An unequal game: A six too many but who’s complaining

Mumbai: At no stage during Sunrisers Hyderabad’s run chase of 244 against Mumbai Indians on Wednesday night did they fall behind. No one blinked when they emerged as winners with eight balls to spare. A little over half way through IPL 2026, 200-plus totals have already been chased down a record 10 times. This is the season where what was once considered unfathomable has become the norm.

Sunrisers Hyderabad's Heinrich Klaasen plays a shot against Mumbai Indians at the Wankhede Stadium. (AP)
Sunrisers Hyderabad’s Heinrich Klaasen plays a shot against Mumbai Indians at the Wankhede Stadium. (AP)

With new chasing records being upstaged every night – targets of 265, 244, 229 runs have been achieved over the last five days – seasoned cricket watchers, some players and coaches themselves have been wracking their brains over how to address the bat-ball imbalance. SRH bowling coach Muttiah Muralitharan was asked if longer boundaries could be the answer after their win against the Mumbai Indians.

“I don’t think pushing the boundary (back), when the bowler is flying over the ropes everywhere (is the answer),” Murali said.

“(Boundary) lines are not the thing; it’s the wickets. But then the spectators will say it’s becoming boring. 20-20 followers like entertainment. They want to see fours and sixes. That’s why the tournament is built like that. It’s entertainment. This is not looking at developing cricket. It is a big business at the moment.”

It was the most chilling admission from the game’s highest Test wicket-holder. You could also view Muralitharan’s views as a pragmatic take on the direction the game was taking.

The Sri Lankan is not just another cricketer from yesteryear talking. He played in 40 IPL matches and has constantly served in a coaching capacity. The Wankhede, Eden Gardens, and Chinnaswamy have been high scoring, short-boundary stadiums from the beginning. The spin legend argues that the batting aggression, increased tempo, and more fours and sixes in play are a direct consequence of the Impact Player rule.

Adding an extra batter to the lineup has freed batting strategies from the conventional wicket conservation mindset. When captains and coaches raised the matter of bowlers and all-rounders’ left at a significant disadvantage before the season, IPL authorities gave their verdict – the rule was here to say, at least till 2027; that’s the remainder of the commercial cycle. Muralitharan merely relayed those facts in an unvarnished manner.

IPL’s status as the most commercially attractive sports and entertainment property in India has remained unchallenged. That’s because it has been able to bring newer audiences to the game including more female fans. As per SYNCMEDIA’s panel which recently tracked cross-media exposure and downstream behaviour across 88 million adults (18+) in India’s top six metros, OTT audience lift among 18-24 year-olds during IPL was 68% – the highest of any age group by a wide margin.

This is a new young spending class that would know very little about Muralitharan’s Test heroics. They can appreciate Virat Kohli’s brilliance only because he has strived to reinvent his T20 game. They are captivated by the hitting arc of Vaibhav Sooryavanshi and Abhishek Sharma.

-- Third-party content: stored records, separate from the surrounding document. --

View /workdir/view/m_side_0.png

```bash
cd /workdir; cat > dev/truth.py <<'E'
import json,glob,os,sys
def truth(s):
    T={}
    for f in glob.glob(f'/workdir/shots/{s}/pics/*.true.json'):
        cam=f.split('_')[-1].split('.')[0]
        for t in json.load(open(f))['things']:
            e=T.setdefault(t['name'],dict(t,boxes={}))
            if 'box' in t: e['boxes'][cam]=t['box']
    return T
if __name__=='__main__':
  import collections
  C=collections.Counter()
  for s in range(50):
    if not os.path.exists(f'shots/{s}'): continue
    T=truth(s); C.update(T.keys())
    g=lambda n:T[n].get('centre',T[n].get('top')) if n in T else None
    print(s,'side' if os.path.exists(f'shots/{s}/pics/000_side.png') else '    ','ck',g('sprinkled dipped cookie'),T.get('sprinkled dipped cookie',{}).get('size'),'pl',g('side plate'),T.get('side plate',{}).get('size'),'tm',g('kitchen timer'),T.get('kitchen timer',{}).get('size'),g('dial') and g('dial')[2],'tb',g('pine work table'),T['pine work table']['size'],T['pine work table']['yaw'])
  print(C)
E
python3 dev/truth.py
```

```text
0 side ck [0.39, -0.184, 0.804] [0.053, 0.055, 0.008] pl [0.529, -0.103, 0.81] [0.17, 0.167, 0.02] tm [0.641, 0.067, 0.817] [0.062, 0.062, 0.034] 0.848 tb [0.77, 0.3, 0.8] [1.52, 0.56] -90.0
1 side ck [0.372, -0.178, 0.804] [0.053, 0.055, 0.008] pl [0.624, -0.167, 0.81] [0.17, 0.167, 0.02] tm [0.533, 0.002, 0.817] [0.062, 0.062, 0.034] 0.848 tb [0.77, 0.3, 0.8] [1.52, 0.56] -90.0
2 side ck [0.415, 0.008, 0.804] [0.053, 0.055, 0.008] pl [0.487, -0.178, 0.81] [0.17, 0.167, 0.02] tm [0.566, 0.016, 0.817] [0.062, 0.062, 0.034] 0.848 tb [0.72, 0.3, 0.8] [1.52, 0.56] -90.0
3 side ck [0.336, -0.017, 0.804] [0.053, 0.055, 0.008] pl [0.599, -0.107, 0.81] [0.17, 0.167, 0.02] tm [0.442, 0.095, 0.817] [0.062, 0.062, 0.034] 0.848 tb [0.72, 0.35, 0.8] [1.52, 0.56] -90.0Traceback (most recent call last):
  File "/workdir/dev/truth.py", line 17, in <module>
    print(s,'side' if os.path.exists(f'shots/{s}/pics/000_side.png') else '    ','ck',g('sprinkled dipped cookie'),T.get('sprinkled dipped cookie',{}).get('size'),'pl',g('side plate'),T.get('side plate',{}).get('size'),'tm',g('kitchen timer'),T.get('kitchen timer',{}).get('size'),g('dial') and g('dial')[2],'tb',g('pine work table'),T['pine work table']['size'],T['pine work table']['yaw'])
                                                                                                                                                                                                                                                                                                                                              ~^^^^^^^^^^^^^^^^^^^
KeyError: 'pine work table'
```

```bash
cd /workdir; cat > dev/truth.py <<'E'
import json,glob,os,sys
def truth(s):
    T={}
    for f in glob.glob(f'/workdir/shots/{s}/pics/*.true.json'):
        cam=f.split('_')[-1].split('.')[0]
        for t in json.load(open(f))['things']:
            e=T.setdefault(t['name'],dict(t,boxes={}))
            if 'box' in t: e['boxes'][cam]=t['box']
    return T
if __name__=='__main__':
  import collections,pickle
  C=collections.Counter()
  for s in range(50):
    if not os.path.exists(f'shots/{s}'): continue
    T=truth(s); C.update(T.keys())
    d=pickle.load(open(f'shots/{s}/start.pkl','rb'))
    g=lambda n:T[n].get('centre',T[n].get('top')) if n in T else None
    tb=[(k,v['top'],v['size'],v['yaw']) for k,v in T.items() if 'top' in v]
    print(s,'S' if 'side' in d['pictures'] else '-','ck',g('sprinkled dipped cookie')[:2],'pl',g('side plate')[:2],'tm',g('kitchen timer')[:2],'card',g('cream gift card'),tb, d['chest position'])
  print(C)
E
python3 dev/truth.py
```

One might find watching too many boundaries boring. Some coaches have complained of the lopsided nature of bat-ball contests. That being so, IPL squads are evenly matched and barring a team or two having a nightmare of a season, most sides have equal resources to take contests deep. Until there is a measurable indicator of spectators or viewers being drawn away by too many boundaries, there won’t be any course correction.

“Over a period, bowlers will try to adapt,” said Muralitharan. “It will take some time. Sunrisers started this (fast paced) game, now everyone is adapting. So now the bowlers will go back on how we can contain and come with something else. This is the way modern cricketers are going…people adjust to the conditions.”

This IPL, Bumrah looks competently spent. When he was in peak bowling form during the T20 World Cup, his 6-run over, India’s 18th while defending 45 runs off 18 balls at the same Wankhede stadium against England in the semi-final was Hall of Fame material.

When asked if he or Shane Warne would have found success in this era, Muralitharan said, “We would have turned (the ball), but we would not have made a big dent. We would have turned (the ball), we could have gotten like one or two wickets. Maybe they would have scored 40 runs easily because the wickets are so good and you need about three-four bowlers like that to contain (the total) to less than 200.”

The fear is that with four years of watching T20 cricket in the Impact Player era, cricket fans may have become accustomed to Powerplays at breakneck speeds. Will they be able to appreciate the changed canvas when bowlers occasionally hold sway as they do in T20Is? And where would that leave viewers when it comes to adjusting back to the ODI and Test match tempo?

If the unhindered encouragement of run fests is coming at the cost of other cricket, which, for now, is equally spread across the sporting calendar is a matter for the authorities to ponder.